La sin'dorei asintió con un discreto cabeceo. Se disponía a hablar cuando surgieron gritos del exterior. Un grupo de diez soldados con tabardos negros y bordados dorados increpaban a los guardias que custodiaban la entrada a la propiedad en una discusión acalorada. Portaban armas y armadura pesada, pero desde lo alto de la torre no llegaba a escucharse con nitidez el motivo de la discusión. El Gran Magister arrugó la nariz con desdén mientras mascullaba.

– Seguro que vienen a pedir. No puedo ser el benefactor de nuestro Reino sin que venga alguien cada día en busca de mis riquezas. Son unos pobres desgraciados que creen que por venir en decenas van a conseguir intimidarme.

– En realidad son ciento veinte, excelencia.

Sadrael alzó una ceja sin darse la vuelta aún.

– ¿Cómo dices?

– Que son ciento veinte, Sadrael.

El frío tacto del acero atravesando su espalda fue como una caricia silenciosa. Apenas hubo dolor ni tiempo a reaccionar, solo sorpresa. Ahogó un grito y cayó de rodillas al suelo de la sala cuando ella retiró la daga con brusquedad de su interior. Intentó darse media vuelta para enfrentarse a ella y la miró con espanto.
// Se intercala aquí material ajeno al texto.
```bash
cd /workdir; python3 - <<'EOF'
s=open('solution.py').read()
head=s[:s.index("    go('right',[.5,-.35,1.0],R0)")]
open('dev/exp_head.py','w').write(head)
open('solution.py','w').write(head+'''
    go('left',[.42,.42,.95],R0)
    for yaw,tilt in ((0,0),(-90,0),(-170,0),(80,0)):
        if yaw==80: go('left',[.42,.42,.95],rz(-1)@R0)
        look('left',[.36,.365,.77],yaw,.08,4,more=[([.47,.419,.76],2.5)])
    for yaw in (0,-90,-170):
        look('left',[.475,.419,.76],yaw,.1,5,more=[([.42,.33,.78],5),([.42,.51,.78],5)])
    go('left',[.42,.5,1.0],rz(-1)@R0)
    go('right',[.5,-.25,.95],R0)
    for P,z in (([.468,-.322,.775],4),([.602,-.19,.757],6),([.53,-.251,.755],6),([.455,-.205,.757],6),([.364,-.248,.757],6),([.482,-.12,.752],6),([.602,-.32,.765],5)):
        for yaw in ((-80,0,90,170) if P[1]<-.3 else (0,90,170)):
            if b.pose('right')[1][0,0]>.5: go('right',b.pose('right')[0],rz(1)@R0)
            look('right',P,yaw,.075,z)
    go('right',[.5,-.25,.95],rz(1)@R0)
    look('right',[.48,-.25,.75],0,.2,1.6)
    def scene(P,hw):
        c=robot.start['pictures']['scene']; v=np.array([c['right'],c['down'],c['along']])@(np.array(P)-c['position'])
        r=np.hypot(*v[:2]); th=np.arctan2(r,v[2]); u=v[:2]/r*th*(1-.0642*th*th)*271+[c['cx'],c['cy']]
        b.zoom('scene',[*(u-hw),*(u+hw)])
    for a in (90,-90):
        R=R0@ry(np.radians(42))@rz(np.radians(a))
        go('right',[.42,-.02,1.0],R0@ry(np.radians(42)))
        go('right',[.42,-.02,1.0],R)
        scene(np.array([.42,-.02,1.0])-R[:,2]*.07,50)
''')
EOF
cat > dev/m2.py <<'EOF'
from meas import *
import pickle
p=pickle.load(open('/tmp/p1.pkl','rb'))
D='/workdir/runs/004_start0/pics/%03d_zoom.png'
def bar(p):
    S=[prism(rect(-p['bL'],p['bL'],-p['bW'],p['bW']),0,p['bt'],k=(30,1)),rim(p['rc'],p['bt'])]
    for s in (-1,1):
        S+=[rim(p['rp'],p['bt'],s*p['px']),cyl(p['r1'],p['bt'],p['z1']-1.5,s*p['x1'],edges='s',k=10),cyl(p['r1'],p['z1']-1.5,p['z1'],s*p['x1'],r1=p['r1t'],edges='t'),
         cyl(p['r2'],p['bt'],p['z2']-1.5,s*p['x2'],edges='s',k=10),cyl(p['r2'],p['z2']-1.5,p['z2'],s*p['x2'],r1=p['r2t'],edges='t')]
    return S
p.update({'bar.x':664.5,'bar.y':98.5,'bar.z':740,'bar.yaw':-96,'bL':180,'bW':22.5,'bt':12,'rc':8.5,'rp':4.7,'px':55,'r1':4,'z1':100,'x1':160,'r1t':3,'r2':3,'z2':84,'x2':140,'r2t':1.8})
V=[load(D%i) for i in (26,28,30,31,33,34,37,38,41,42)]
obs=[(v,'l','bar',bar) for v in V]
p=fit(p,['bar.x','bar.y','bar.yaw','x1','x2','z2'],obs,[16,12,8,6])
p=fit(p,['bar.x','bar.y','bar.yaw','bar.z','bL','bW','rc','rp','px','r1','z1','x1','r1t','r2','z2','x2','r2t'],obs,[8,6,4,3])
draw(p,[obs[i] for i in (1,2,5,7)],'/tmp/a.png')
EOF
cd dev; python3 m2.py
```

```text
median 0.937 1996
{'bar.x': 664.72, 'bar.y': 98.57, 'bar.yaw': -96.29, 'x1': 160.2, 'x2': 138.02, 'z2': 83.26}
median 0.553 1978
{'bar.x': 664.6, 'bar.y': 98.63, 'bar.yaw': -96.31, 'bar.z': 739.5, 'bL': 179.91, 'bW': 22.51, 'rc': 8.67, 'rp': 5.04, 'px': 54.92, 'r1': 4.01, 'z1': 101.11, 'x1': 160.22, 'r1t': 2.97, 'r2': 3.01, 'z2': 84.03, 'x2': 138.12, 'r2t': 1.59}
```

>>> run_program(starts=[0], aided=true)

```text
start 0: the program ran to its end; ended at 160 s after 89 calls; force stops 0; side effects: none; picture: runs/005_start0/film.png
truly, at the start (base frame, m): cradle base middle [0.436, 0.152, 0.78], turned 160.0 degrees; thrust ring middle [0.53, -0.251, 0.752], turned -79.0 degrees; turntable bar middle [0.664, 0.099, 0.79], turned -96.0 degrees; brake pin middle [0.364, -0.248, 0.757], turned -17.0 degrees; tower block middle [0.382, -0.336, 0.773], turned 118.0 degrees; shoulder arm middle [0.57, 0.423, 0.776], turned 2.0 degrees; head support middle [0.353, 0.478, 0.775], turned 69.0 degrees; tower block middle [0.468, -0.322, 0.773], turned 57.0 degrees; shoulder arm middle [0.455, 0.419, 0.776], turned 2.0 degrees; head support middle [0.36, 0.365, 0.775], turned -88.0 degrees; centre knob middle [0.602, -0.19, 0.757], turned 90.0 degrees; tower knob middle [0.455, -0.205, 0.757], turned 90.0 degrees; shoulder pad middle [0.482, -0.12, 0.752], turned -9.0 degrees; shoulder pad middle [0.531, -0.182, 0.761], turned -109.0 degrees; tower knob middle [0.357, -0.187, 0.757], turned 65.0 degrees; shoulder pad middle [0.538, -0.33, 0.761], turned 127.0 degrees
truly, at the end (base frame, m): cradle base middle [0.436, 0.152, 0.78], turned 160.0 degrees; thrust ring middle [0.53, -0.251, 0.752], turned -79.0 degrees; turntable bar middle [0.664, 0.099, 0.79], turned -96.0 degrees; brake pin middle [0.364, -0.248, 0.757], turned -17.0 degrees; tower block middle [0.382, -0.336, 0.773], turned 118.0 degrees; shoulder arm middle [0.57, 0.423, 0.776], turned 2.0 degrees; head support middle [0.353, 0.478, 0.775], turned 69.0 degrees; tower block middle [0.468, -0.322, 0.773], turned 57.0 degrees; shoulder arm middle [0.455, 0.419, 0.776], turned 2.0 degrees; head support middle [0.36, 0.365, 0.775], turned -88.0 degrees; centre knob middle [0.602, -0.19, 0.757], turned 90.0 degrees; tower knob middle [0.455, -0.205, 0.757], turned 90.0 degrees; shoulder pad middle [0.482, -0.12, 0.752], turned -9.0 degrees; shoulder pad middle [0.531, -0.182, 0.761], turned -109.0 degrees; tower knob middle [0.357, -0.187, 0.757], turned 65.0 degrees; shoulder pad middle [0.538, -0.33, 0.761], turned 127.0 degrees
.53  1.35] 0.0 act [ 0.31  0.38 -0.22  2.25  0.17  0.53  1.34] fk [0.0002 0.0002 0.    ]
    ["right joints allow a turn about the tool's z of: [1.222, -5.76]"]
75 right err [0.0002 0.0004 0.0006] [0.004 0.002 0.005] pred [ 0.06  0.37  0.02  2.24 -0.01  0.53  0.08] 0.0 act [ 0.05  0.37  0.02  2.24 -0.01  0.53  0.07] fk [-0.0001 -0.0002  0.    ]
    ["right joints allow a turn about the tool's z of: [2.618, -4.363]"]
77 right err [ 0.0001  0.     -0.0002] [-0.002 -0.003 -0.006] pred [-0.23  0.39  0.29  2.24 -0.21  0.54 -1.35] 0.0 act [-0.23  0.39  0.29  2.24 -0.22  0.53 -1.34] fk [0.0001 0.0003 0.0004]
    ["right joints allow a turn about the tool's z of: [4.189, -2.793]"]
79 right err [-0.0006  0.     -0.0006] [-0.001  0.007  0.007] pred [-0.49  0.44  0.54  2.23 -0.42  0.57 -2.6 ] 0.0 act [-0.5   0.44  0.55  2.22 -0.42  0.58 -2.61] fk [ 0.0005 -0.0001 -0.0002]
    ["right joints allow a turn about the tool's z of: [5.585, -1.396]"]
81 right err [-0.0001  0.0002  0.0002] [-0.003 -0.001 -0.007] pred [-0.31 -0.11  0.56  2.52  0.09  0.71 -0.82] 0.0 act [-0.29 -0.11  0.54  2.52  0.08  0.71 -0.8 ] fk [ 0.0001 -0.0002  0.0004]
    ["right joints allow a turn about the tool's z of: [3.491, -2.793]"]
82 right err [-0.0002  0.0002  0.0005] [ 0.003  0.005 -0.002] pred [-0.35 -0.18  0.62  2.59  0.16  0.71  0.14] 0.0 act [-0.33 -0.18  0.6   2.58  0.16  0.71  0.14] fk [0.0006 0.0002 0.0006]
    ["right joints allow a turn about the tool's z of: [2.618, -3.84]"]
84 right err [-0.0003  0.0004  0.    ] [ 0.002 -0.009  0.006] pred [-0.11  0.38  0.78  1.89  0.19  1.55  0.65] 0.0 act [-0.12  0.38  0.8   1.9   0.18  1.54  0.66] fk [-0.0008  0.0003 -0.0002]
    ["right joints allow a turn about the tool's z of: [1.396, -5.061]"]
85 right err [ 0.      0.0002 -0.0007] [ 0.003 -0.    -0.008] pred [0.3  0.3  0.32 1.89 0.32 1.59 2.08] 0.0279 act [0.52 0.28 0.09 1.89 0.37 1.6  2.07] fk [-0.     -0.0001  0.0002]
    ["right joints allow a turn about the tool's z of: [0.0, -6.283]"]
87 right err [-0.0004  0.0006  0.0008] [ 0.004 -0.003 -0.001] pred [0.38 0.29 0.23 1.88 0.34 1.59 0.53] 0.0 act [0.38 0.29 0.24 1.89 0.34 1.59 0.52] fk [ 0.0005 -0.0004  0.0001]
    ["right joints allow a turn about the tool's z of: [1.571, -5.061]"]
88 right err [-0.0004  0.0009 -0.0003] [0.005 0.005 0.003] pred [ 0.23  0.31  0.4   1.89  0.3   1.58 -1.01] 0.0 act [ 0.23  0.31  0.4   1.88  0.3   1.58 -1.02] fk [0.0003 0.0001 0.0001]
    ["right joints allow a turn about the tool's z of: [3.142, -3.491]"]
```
El batín comenzó a teñirse de rojo a medida que la sangre fluía de la herida mortal mientras Kyashar se limitaba a limpiar la hoja manchada con una cortina, tranquila.

– ¿Por qué? – musitó él intentando ponerse en pie.

La sin'dorei alzó la vista de su daga para mirarlo y sonrió con levedad.

– Esa pregunte tiene múltiples respuestas. Me gusta pensar que por un ideal. Deberías malgastar el poco aire que te queda sintiéndote orgulloso por ser la pieza final de este juego en vez de hablando.

Del exterior comenzaron a llegar los sonidos de armas desenvainando y el choque de espada contra espada. Los gritos se convirtieron pronto en consignas de batalla, al igual que había ocurrido hacía diez días en la masacre de los Santos. La alarma comenzó a extenderse a lo largo de la mansión donde hacía apenas unos segundos reinaba la paz. Sadrael tosió llevando la mano a la boca. Y chilló, con un hilo de voz.

– ¡Eres una zorra traidora!

– Creí que eso ya había quedado claro antes.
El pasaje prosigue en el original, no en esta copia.